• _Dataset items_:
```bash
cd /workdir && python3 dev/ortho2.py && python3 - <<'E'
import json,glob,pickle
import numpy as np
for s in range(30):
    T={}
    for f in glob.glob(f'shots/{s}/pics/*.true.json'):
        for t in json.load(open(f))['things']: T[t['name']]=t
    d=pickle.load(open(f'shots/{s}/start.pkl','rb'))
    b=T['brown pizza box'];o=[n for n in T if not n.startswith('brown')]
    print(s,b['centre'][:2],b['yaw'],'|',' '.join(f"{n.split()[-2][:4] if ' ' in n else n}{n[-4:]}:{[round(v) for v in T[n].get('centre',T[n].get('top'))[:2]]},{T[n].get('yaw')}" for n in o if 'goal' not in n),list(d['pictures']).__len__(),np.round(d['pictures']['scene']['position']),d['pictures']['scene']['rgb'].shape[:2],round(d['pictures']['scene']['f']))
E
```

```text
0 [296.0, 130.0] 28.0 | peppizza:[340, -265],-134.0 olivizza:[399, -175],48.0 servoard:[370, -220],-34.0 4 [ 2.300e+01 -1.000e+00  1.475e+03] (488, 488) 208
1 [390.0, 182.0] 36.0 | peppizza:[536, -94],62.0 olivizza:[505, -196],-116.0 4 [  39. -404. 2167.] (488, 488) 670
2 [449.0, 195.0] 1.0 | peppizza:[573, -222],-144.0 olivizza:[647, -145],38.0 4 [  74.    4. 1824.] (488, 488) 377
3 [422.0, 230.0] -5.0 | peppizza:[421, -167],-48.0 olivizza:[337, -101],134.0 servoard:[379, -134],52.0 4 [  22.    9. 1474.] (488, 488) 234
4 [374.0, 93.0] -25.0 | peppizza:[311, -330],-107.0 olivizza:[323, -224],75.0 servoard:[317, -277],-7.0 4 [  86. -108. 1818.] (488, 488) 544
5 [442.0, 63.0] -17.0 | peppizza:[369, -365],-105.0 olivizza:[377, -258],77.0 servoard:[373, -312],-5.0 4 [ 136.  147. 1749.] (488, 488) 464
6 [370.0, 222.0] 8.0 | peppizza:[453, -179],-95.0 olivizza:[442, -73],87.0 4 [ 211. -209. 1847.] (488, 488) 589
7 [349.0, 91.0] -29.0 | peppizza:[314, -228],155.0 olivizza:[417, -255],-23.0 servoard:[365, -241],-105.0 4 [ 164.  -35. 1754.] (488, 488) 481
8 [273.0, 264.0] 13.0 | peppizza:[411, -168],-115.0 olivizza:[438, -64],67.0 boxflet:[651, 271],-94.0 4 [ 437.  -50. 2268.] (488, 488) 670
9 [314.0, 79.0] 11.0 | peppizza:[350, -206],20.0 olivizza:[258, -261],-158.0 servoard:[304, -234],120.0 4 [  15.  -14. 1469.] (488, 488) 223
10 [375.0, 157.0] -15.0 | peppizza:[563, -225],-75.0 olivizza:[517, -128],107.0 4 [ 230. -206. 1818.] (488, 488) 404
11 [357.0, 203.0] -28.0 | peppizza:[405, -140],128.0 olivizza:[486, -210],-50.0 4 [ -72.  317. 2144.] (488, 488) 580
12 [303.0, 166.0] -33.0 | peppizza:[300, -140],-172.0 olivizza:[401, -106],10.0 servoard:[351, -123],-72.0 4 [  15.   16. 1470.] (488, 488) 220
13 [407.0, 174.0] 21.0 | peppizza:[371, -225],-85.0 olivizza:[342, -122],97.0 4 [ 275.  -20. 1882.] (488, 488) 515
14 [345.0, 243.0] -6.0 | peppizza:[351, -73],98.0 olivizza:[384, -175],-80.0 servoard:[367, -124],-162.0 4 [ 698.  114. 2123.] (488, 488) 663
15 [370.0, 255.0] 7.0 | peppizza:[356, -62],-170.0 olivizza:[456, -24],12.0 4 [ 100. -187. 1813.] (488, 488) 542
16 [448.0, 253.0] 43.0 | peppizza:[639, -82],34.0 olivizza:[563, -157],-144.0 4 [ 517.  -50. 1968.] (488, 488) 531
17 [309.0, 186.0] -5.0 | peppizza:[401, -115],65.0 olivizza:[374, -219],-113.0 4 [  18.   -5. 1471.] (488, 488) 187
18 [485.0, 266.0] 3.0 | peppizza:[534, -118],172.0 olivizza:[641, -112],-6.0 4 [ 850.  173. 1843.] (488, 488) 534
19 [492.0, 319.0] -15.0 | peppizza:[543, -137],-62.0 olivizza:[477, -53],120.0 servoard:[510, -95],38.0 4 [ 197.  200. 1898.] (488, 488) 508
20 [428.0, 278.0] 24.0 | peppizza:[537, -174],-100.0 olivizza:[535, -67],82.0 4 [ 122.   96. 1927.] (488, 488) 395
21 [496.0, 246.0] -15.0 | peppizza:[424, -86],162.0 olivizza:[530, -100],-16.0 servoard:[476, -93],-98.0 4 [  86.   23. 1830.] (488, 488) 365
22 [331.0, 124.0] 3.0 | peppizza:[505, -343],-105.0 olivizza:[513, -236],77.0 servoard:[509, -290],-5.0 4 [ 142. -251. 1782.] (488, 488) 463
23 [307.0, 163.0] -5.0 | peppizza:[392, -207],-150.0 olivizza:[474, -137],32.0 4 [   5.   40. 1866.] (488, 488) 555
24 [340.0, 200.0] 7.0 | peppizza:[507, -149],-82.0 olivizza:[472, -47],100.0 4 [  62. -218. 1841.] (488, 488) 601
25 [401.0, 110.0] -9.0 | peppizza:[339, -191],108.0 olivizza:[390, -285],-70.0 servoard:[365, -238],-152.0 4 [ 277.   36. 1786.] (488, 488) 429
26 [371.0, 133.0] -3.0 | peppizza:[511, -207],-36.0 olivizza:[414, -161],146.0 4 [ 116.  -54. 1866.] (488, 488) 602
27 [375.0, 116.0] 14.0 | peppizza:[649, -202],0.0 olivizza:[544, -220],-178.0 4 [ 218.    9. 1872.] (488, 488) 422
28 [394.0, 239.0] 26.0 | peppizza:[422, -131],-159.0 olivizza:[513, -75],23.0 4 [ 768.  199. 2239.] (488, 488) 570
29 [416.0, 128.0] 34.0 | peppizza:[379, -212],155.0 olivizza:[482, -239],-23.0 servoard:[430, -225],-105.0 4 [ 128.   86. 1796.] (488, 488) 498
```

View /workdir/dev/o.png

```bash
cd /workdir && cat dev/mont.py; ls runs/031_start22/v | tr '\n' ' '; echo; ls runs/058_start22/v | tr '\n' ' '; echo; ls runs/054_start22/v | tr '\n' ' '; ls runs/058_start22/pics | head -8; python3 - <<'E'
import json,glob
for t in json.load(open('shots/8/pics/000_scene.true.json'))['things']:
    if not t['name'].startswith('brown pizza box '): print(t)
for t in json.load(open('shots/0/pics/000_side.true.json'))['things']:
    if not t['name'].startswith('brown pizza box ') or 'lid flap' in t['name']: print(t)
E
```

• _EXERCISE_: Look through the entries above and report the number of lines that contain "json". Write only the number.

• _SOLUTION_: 6